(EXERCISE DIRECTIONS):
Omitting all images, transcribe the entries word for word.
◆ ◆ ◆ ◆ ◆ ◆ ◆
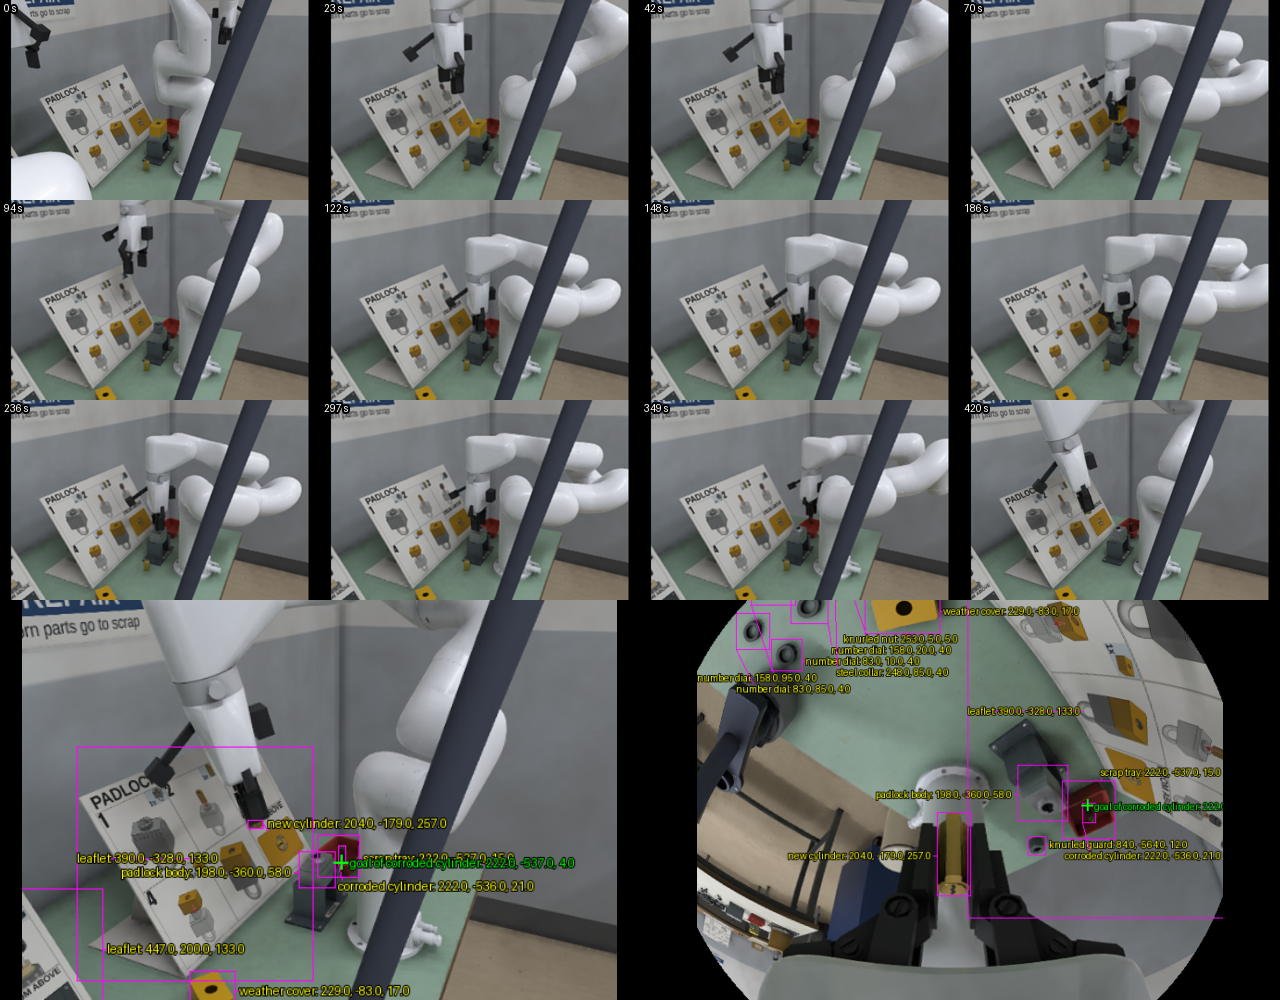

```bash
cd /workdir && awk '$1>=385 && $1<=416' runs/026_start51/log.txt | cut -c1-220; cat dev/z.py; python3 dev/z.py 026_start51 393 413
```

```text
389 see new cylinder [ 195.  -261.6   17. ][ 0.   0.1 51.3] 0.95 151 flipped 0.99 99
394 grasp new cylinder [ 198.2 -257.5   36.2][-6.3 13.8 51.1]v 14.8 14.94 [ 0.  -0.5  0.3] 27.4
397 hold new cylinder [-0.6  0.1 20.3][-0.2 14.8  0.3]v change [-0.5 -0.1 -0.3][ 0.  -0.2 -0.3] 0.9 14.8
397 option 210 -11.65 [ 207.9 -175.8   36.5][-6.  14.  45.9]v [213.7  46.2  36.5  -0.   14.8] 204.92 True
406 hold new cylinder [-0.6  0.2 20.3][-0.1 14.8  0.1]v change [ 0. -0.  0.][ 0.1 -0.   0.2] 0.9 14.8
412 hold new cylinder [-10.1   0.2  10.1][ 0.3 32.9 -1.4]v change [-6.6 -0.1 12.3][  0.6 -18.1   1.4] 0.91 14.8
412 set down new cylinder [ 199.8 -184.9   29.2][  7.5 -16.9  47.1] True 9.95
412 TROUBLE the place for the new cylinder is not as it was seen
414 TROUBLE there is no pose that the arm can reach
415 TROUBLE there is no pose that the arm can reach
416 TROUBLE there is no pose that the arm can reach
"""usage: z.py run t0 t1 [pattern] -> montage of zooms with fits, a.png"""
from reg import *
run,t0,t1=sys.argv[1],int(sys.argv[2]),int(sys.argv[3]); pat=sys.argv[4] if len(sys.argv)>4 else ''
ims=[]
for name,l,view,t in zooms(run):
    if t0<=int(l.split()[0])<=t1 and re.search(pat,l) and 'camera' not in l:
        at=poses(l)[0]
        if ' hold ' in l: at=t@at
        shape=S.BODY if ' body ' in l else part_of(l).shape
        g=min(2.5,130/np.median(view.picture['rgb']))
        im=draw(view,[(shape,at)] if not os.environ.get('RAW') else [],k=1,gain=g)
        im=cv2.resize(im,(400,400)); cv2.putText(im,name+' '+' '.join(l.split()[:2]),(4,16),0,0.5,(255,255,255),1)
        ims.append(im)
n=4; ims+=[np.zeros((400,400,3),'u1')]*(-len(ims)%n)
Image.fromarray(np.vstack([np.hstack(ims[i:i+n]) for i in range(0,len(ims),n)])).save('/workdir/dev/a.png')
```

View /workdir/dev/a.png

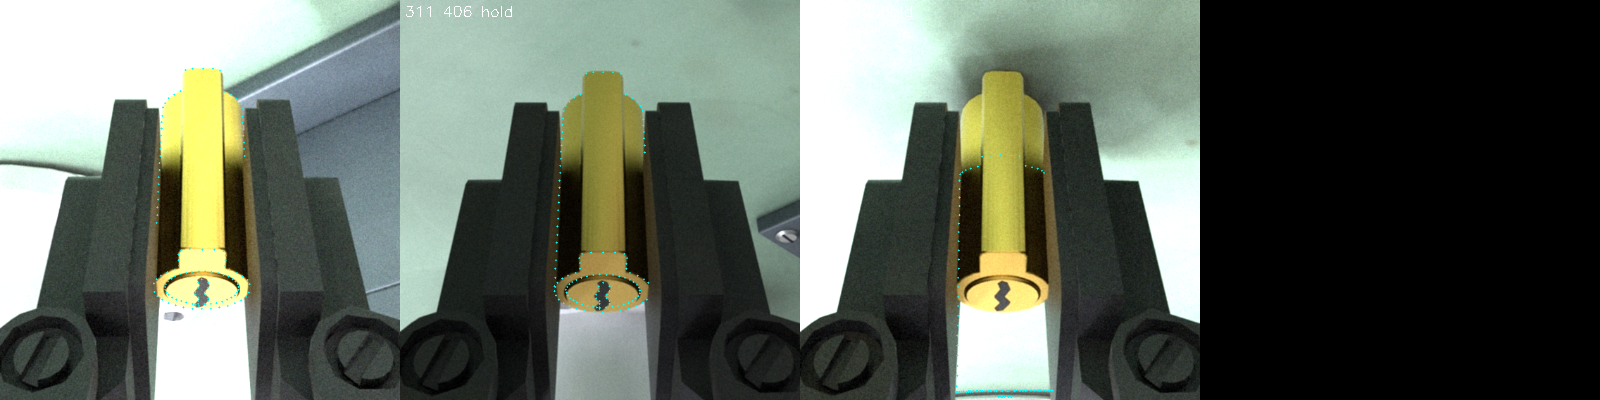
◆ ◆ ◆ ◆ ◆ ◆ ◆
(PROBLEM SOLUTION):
```bash
cd /workdir && awk '$1>=385 && $1<=416' runs/026_start51/log.txt | cut -c1-220; cat dev/z.py; python3 dev/z.py 026_start51 393 413
```

```text
389 see new cylinder [ 195.  -261.6   17. ][ 0.   0.1 51.3] 0.95 151 flipped 0.99 99
394 grasp new cylinder [ 198.2 -257.5   36.2][-6.3 13.8 51.1]v 14.8 14.94 [ 0.  -0.5  0.3] 27.4
397 hold new cylinder [-0.6  0.1 20.3][-0.2 14.8  0.3]v change [-0.5 -0.1 -0.3][ 0.  -0.2 -0.3] 0.9 14.8
397 option 210 -11.65 [ 207.9 -175.8   36.5][-6.  14.  45.9]v [213.7  46.2  36.5  -0.   14.8] 204.92 True
406 hold new cylinder [-0.6  0.2 20.3][-0.1 14.8  0.1]v change [ 0. -0.  0.][ 0.1 -0.   0.2] 0.9 14.8
412 hold new cylinder [-10.1   0.2  10.1][ 0.3 32.9 -1.4]v change [-6.6 -0.1 12.3][  0.6 -18.1   1.4] 0.91 14.8
412 set down new cylinder [ 199.8 -184.9   29.2][  7.5 -16.9  47.1] True 9.95
412 TROUBLE the place for the new cylinder is not as it was seen
414 TROUBLE there is no pose that the arm can reach
415 TROUBLE there is no pose that the arm can reach
416 TROUBLE there is no pose that the arm can reach
"""usage: z.py run t0 t1 [pattern] -> montage of zooms with fits, a.png"""
from reg import *
run,t0,t1=sys.argv[1],int(sys.argv[2]),int(sys.argv[3]); pat=sys.argv[4] if len(sys.argv)>4 else ''
ims=[]
for name,l,view,t in zooms(run):
    if t0<=int(l.split()[0])<=t1 and re.search(pat,l) and 'camera' not in l:
        at=poses(l)[0]
        if ' hold ' in l: at=t@at
        shape=S.BODY if ' body ' in l else part_of(l).shape
        g=min(2.5,130/np.median(view.picture['rgb']))
        im=draw(view,[(shape,at)] if not os.environ.get('RAW') else [],k=1,gain=g)
        im=cv2.resize(im,(400,400)); cv2.putText(im,name+' '+' '.join(l.split()[:2]),(4,16),0,0.5,(255,255,255),1)
        ims.append(im)
n=4; ims+=[np.zeros((400,400,3),'u1')]*(-len(ims)%n)
Image.fromarray(np.vstack([np.hstack(ims[i:i+n]) for i in range(0,len(ims),n)])).save('/workdir/dev/a.png')
```

View /workdir/dev/a.png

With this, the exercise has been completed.